Issuer and Ticker Symbol: Obalon Therapeutics, Inc. ("OBLN")
Date of Event: October 12, 2016
Each of the following is a Joint Filer with InterWest Partners X L.P. ("IW10")
and may be deemed to share indirect beneficial ownership in the securities set
forth on the attached Form 4:
InterWest Management Partners X, LLC ("IMP10") is the general partner of IW10
and has sole voting and investment control over the shares owned by IW10. Philip
T. Gianos, W. Stephen Holmes, Gilbert H. Kliman, and Arnold L. Oronsky are
Managing Directors of IMP10 and, Keval Desai and Khaled A. Nasr, and are Venture
Members of IMP10. Douglas Fisher, a Member of IMP10 is also a Director of the
Issuer, and has filed a separate Form 4 in his own name.

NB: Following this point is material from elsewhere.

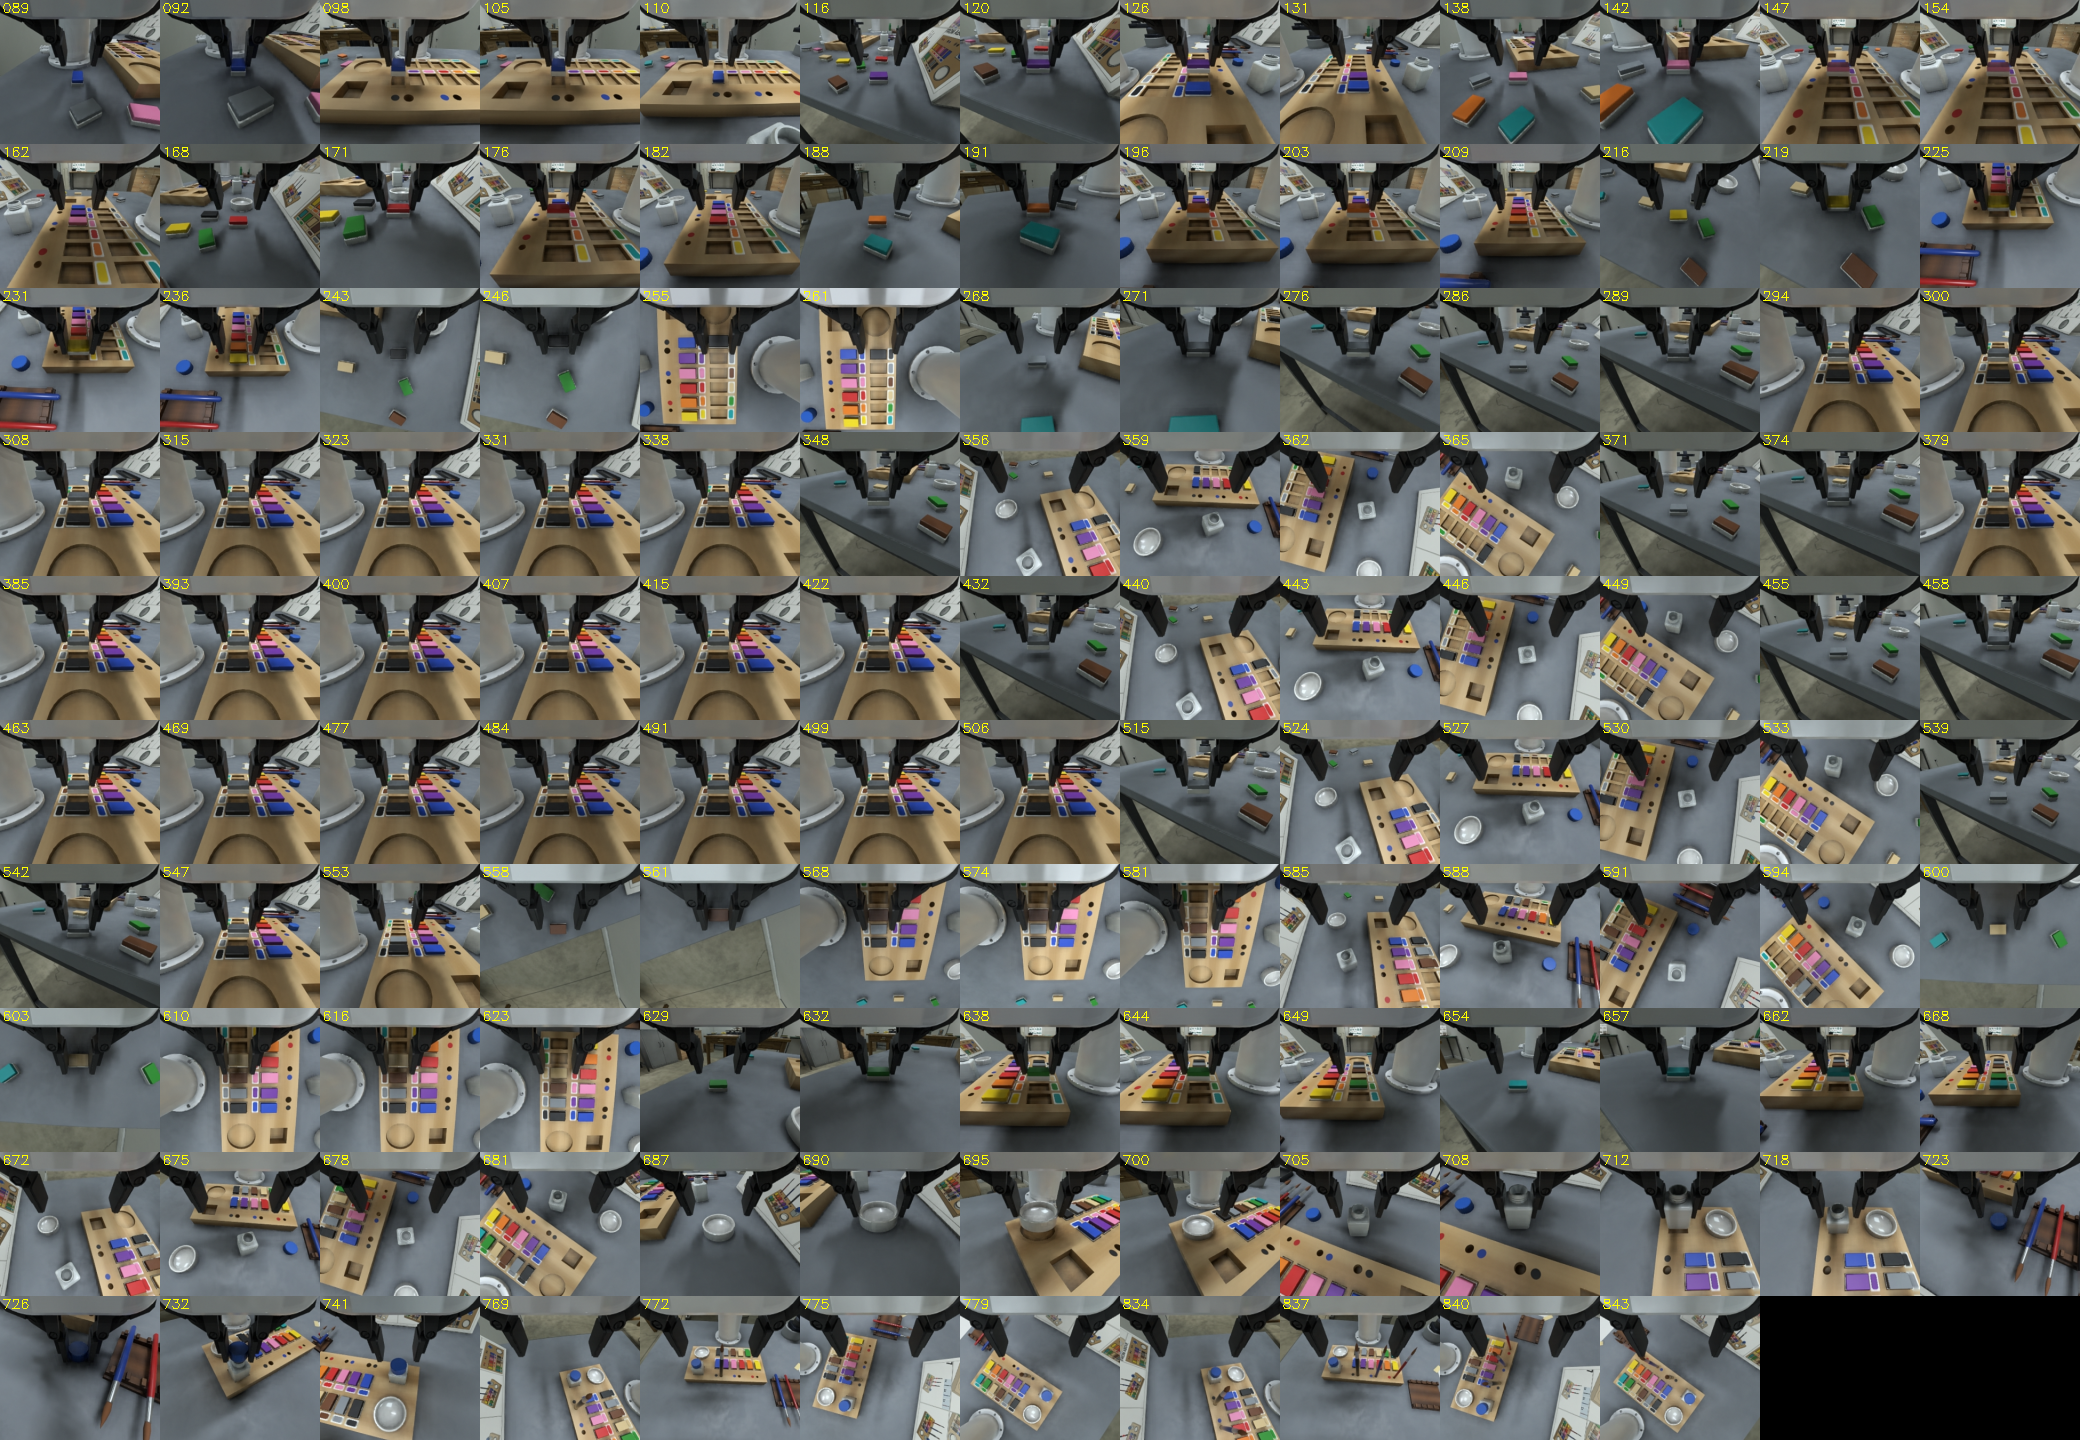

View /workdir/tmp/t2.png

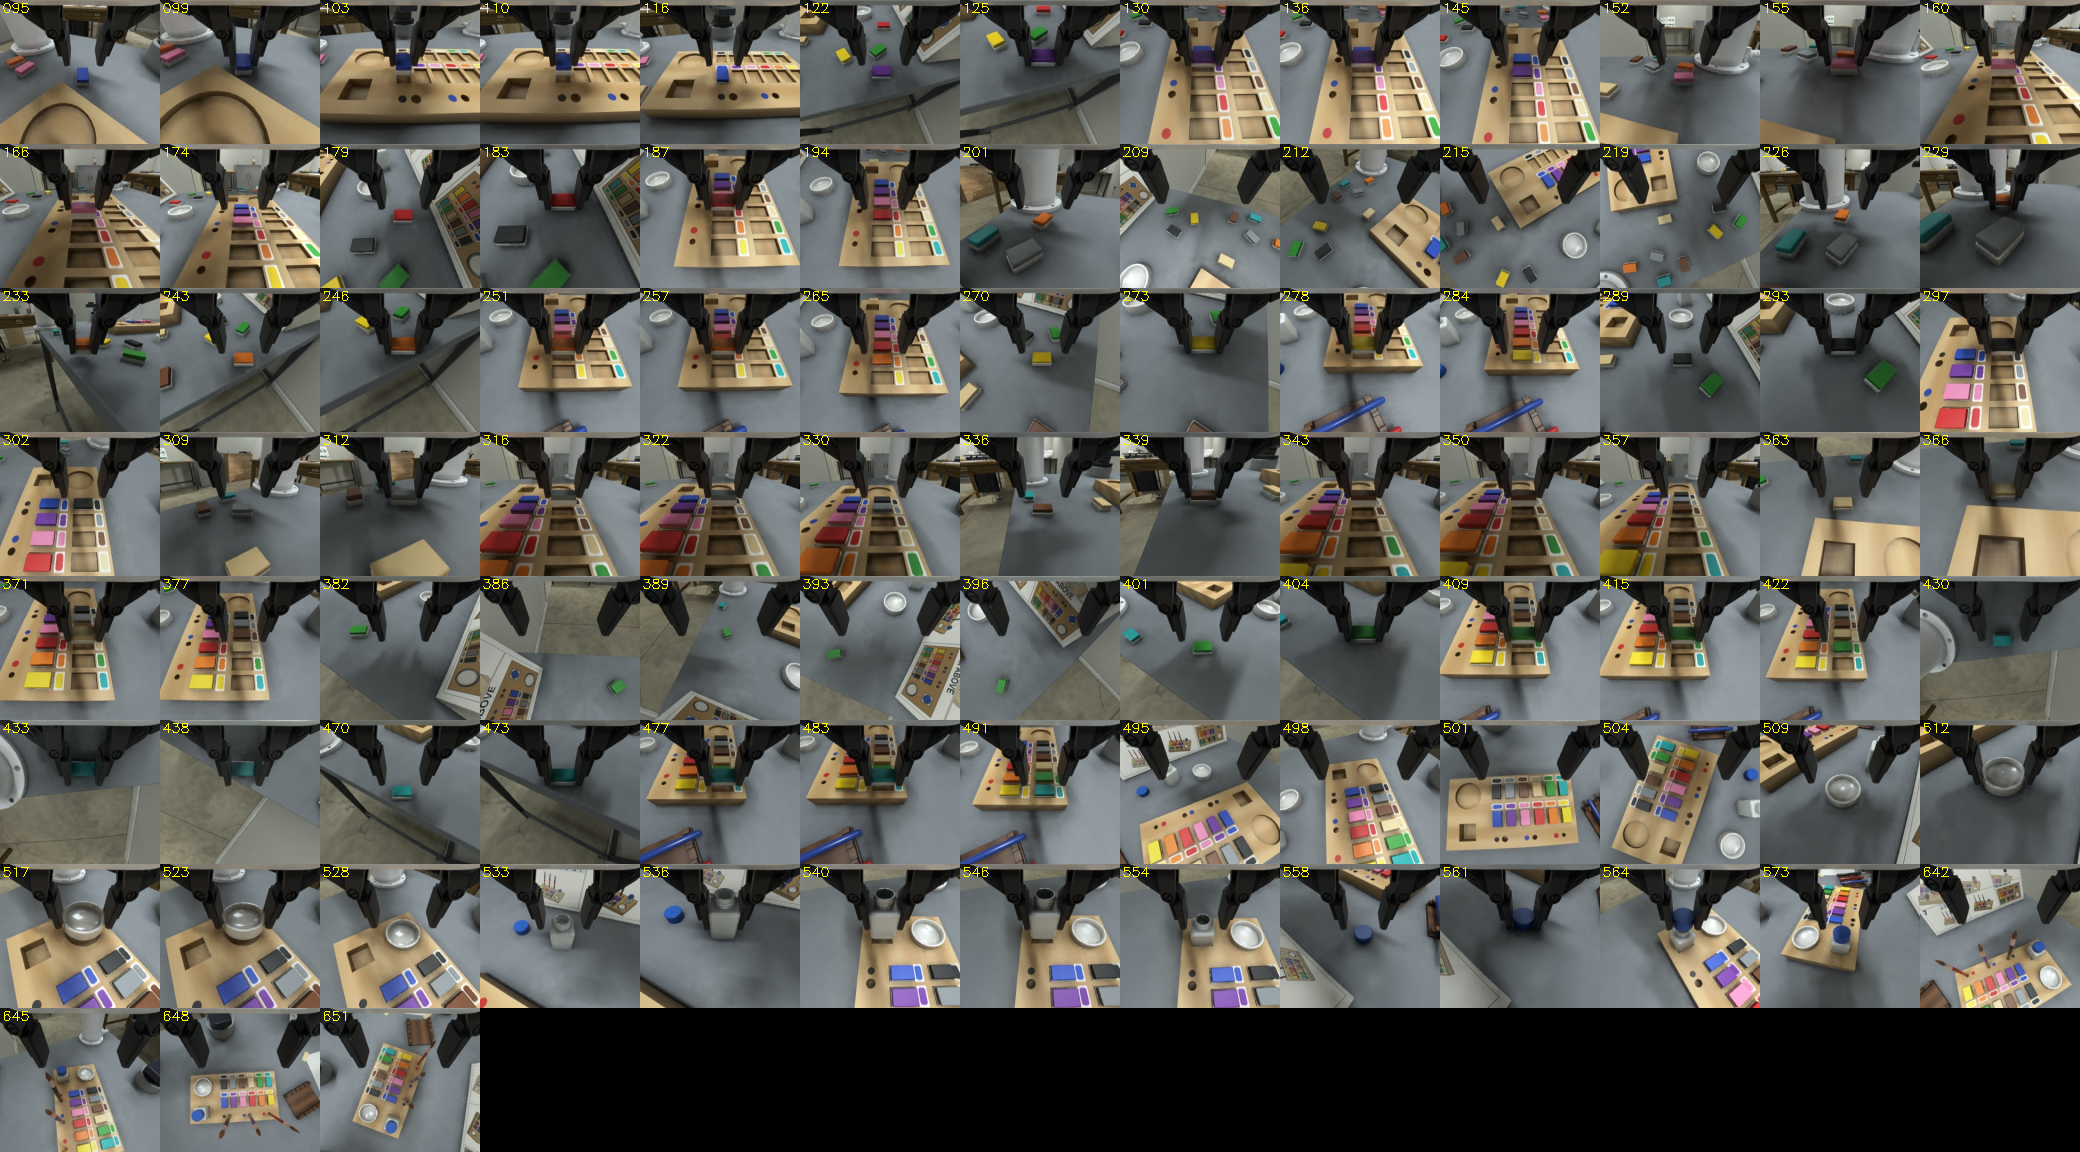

All Reporting Persons disclaim beneficial ownership of shares of Obalon
Therapeutics, Inc. stock held by IW10, except to the extent of their respective
pecuniary interest therein. The filing of this statement shall not be deemed an
admission that, for purposes of Section 16 of the Securities Exchange Act of
1934, or otherwise, any of the Reporting Persons are the beneficial owner of all
of the equity securities covered by this statement.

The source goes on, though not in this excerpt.